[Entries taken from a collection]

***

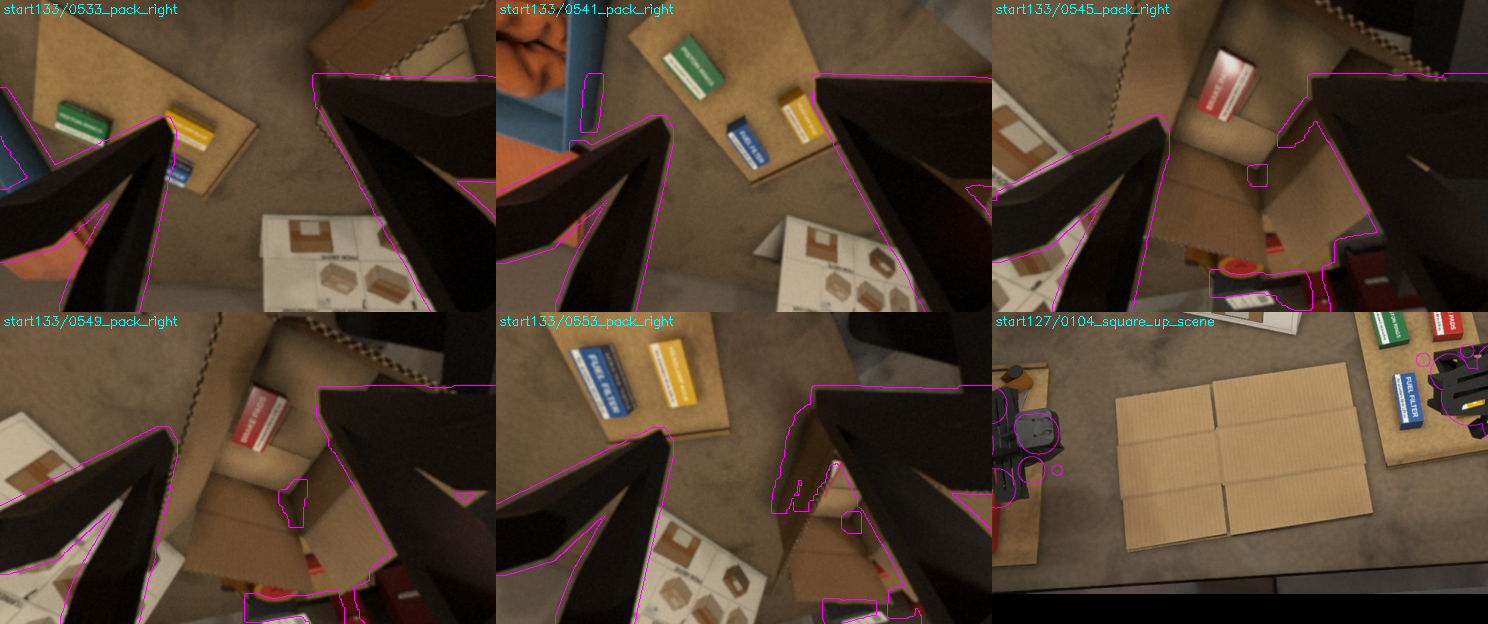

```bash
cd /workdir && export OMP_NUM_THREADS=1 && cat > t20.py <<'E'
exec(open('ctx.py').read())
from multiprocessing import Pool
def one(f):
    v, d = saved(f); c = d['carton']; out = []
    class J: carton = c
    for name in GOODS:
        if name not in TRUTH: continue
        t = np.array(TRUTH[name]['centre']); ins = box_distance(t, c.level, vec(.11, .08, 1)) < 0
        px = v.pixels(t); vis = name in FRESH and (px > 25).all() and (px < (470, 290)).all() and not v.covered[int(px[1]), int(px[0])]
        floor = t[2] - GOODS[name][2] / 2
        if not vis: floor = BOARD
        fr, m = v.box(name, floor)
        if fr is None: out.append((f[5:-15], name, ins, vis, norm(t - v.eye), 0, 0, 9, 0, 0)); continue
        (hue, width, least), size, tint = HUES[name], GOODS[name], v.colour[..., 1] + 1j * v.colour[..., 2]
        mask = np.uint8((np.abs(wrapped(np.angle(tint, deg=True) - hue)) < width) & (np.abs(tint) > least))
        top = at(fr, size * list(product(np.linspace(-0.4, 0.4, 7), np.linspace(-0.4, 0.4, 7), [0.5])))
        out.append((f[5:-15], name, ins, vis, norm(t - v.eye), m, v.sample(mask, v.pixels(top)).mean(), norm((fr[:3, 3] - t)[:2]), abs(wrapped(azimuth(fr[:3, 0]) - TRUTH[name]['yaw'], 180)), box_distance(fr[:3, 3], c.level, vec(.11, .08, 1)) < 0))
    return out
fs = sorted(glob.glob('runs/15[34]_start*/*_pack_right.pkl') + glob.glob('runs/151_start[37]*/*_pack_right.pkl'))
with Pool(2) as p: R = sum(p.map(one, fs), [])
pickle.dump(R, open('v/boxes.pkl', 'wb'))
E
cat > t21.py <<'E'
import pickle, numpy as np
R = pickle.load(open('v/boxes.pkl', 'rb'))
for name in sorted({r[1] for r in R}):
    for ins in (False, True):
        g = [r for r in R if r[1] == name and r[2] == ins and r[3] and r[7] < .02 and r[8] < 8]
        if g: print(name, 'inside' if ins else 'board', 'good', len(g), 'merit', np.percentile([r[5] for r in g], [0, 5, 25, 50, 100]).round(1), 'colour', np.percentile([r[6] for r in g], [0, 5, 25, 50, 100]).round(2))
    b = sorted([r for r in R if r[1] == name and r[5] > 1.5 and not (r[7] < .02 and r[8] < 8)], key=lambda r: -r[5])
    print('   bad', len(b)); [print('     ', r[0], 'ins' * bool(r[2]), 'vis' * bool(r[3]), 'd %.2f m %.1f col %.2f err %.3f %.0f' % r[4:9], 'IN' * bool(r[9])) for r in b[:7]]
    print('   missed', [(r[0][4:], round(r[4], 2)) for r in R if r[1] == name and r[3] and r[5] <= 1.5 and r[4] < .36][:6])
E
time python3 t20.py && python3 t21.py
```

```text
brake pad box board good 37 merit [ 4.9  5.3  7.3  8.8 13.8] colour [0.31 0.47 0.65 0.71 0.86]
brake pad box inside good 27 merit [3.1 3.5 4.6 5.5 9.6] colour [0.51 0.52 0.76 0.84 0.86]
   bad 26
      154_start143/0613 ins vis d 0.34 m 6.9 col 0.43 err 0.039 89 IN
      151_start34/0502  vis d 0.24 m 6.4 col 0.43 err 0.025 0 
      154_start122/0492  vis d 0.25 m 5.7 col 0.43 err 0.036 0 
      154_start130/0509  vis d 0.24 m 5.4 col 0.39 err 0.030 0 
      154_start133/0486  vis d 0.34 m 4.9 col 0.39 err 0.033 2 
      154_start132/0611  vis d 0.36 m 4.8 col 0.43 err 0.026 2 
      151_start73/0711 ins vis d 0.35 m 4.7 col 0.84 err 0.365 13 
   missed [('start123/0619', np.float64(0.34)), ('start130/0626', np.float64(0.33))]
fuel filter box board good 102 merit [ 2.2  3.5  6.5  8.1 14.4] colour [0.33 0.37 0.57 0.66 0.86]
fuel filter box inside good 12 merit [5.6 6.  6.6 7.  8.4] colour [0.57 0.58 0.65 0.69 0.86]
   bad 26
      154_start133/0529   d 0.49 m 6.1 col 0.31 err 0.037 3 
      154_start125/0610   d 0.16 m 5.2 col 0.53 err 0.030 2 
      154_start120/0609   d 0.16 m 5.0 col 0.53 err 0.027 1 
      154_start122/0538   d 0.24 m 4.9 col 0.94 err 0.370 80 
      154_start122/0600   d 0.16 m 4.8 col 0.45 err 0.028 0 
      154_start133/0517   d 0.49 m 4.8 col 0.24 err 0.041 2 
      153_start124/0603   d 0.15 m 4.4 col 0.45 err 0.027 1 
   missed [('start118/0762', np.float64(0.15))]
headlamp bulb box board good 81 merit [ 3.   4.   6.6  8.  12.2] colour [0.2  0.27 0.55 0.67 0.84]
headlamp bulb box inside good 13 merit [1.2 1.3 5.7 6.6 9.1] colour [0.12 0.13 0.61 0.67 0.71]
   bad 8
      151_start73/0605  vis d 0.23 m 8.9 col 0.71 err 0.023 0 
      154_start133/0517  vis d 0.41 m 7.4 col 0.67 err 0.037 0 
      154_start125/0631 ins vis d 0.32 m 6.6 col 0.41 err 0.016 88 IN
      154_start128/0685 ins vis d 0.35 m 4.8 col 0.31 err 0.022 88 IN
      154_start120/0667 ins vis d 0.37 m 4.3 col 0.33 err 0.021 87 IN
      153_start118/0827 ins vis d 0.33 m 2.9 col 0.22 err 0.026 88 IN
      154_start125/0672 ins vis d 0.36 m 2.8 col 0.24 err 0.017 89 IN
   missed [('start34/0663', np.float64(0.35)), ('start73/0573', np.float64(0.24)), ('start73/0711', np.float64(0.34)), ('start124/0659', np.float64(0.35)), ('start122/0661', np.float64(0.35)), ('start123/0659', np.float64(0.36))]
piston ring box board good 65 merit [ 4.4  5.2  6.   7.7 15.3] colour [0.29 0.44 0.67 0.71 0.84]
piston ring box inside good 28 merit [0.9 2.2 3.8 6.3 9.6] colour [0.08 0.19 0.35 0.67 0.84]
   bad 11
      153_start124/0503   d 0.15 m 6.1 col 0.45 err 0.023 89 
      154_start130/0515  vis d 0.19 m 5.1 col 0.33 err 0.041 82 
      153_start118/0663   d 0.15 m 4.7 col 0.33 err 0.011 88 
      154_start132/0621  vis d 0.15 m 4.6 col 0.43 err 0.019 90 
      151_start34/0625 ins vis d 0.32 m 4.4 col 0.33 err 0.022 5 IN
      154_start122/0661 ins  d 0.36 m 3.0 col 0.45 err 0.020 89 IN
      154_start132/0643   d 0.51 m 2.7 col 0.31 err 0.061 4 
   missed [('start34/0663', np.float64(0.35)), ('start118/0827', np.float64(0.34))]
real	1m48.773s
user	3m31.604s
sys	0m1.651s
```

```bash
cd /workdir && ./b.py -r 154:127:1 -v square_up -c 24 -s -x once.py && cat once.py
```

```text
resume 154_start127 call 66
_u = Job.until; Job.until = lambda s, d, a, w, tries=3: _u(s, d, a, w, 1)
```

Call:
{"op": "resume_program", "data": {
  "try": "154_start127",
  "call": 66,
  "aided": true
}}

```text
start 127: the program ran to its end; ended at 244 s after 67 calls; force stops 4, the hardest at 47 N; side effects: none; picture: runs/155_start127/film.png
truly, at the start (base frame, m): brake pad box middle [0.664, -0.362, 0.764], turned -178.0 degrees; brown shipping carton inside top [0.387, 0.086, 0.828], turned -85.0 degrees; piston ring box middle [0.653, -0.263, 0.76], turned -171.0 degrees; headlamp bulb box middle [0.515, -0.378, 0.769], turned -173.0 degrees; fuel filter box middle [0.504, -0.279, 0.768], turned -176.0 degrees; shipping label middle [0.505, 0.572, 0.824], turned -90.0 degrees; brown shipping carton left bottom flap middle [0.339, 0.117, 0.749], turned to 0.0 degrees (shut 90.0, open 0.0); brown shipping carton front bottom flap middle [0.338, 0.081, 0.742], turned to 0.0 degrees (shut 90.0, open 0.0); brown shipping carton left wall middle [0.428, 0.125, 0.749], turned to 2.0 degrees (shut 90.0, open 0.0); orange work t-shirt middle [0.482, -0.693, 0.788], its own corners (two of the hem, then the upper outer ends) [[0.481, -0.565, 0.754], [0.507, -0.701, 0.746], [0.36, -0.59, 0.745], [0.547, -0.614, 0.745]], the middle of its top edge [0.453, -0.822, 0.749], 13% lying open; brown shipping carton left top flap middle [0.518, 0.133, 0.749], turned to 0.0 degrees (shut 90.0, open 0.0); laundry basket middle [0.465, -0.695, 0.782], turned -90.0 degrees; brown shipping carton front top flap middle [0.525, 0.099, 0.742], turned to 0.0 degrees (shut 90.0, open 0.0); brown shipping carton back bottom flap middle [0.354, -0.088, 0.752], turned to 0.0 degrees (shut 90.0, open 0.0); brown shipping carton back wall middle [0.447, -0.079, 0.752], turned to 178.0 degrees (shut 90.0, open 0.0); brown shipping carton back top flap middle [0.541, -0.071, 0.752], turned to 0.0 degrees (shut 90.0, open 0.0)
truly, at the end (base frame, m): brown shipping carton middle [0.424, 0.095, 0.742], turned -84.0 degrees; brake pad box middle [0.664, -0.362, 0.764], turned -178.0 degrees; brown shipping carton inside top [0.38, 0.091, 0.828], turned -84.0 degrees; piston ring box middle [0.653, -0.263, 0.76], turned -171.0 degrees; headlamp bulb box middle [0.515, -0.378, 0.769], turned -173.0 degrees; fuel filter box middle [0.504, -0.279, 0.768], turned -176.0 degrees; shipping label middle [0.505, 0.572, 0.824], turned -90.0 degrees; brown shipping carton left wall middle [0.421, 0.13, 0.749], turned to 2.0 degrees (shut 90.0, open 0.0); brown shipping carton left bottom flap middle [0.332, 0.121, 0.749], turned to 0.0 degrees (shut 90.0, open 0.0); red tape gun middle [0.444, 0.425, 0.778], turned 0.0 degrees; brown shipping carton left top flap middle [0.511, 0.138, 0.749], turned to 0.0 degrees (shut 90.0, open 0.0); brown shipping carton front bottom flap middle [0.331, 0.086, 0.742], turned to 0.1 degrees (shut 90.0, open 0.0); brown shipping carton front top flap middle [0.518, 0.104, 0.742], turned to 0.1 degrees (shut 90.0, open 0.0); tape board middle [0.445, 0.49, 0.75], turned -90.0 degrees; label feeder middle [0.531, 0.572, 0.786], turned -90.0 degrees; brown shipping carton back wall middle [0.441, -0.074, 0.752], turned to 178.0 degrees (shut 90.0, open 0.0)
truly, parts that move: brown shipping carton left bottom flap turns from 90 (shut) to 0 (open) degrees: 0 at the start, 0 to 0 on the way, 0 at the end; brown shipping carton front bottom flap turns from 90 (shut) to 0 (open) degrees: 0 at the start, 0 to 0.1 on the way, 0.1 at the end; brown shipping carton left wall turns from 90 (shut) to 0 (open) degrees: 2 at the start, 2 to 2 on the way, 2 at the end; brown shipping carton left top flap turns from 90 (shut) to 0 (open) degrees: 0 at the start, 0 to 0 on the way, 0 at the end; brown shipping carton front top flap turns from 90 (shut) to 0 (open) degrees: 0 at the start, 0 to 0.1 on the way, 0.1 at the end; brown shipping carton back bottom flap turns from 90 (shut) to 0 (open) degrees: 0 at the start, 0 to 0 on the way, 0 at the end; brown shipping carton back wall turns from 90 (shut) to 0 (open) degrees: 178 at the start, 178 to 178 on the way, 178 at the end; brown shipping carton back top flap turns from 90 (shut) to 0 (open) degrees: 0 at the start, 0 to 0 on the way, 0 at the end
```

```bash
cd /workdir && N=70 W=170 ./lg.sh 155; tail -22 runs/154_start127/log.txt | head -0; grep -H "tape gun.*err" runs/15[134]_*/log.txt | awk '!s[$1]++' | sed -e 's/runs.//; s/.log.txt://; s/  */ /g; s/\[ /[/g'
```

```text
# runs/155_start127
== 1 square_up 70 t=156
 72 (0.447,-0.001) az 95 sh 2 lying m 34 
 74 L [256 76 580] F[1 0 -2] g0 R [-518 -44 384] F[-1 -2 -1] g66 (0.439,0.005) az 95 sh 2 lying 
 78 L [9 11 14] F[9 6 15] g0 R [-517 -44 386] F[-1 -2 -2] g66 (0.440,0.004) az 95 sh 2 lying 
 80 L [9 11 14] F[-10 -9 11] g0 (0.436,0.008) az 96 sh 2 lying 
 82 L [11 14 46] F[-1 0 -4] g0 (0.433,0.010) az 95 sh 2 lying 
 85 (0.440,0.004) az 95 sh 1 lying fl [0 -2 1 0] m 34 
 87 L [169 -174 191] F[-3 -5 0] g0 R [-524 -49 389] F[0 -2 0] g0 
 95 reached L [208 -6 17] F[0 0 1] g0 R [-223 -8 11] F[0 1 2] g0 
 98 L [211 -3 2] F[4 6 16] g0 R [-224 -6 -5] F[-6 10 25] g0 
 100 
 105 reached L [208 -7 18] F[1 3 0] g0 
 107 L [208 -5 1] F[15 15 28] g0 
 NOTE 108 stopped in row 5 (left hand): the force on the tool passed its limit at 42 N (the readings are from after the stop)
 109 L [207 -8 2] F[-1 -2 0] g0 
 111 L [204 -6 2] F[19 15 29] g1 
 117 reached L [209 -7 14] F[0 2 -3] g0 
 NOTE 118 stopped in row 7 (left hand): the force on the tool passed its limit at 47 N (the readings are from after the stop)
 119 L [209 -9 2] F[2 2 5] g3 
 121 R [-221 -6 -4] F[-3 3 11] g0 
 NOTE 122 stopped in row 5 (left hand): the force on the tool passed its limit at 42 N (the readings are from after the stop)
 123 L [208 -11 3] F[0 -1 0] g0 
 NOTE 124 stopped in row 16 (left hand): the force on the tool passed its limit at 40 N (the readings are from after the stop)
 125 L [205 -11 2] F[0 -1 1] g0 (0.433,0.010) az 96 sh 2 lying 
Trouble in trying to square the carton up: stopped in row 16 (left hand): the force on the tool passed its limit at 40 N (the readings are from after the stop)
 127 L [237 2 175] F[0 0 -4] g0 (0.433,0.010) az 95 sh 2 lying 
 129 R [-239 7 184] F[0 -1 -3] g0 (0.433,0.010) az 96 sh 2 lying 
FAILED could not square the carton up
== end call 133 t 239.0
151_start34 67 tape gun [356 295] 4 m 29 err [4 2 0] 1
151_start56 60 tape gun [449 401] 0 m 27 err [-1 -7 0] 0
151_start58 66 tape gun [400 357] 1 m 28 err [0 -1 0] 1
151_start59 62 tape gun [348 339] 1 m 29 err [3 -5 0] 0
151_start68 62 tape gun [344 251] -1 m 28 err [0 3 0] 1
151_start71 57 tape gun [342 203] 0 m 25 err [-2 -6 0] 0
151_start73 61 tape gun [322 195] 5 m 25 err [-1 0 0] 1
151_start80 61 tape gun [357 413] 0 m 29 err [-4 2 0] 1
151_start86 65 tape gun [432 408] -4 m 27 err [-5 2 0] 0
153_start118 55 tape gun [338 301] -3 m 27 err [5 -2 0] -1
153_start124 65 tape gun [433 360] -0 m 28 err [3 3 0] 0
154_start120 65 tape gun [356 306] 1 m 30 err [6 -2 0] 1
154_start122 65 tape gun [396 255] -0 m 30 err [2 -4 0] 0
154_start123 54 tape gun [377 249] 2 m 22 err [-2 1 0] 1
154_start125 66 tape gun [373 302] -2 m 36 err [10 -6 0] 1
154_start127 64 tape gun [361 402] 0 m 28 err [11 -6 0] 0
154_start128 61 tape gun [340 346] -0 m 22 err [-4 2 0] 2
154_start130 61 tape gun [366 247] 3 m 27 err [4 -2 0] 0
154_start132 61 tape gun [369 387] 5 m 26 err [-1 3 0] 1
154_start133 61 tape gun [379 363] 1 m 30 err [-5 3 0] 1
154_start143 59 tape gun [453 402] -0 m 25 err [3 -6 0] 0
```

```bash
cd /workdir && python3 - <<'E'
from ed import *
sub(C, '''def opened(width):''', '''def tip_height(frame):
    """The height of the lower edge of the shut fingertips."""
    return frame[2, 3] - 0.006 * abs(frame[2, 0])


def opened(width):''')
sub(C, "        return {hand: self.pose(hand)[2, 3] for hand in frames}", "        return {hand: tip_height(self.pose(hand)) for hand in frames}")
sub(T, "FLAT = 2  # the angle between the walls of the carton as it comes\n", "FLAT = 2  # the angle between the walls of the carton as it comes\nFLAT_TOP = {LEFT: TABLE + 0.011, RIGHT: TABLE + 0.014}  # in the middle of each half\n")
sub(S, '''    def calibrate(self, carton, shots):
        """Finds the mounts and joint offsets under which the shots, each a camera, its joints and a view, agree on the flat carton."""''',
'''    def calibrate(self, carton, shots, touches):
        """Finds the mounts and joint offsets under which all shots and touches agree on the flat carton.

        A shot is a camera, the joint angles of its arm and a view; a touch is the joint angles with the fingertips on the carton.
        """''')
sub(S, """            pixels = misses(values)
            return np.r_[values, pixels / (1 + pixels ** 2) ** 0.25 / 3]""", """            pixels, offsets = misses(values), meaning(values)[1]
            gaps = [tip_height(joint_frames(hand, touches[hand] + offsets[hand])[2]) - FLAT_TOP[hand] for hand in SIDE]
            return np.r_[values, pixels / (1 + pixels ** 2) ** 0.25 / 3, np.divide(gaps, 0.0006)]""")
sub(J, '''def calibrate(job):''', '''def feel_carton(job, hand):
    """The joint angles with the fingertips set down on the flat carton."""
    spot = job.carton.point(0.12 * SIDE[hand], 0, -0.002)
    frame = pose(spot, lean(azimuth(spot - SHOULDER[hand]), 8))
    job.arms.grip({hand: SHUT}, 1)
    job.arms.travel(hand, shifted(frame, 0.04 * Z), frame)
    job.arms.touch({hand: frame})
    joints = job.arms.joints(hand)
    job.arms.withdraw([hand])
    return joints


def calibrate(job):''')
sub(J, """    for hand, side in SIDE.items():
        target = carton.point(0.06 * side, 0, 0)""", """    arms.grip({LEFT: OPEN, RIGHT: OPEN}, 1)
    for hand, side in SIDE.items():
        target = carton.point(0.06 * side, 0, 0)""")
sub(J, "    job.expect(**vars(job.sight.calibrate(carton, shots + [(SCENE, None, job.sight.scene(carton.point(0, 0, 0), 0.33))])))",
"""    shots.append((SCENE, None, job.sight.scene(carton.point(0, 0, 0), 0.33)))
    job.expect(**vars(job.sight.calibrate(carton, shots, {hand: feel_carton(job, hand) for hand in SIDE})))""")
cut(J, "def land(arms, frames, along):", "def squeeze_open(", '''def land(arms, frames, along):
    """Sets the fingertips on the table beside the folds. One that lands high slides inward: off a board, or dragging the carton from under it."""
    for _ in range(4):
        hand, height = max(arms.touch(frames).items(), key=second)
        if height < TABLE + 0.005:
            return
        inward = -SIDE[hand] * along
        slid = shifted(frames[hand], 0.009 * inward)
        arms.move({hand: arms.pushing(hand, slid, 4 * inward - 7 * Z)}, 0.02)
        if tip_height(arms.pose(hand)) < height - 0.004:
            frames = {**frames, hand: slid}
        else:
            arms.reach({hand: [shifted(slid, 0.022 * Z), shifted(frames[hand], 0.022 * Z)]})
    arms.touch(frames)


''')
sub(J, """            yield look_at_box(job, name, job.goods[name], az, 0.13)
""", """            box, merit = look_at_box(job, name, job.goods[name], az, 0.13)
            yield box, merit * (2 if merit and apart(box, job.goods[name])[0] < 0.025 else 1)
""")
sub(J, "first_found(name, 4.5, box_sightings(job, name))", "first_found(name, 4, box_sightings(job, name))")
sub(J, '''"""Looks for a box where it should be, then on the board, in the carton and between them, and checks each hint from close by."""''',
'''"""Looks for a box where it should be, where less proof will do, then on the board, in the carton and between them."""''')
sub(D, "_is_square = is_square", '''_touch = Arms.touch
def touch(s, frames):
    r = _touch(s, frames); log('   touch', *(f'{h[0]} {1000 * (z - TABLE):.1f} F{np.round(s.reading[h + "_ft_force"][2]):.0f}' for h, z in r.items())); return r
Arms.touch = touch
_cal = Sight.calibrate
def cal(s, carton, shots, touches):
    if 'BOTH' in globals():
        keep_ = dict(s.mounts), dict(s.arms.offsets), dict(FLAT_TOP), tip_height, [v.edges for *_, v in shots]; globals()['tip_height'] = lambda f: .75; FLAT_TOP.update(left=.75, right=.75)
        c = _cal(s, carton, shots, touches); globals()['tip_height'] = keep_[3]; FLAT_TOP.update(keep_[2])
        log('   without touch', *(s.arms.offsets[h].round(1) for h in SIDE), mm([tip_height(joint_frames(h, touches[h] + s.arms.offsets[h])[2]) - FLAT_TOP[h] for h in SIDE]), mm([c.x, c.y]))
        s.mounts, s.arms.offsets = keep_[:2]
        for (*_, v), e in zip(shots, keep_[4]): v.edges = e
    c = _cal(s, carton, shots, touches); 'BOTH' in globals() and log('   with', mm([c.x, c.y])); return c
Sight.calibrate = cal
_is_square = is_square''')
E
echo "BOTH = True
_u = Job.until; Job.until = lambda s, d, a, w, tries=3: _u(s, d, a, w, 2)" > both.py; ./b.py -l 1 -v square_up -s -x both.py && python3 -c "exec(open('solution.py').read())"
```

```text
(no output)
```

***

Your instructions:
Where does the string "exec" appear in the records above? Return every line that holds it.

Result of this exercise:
exec(open('ctx.py').read())
_u = Job.until; Job.until = lambda s, d, a, w, tries=3: _u(s, d, a, w, 2)" > both.py; ./b.py -l 1 -v square_up -s -x both.py && python3 -c "exec(open('solution.py').read())"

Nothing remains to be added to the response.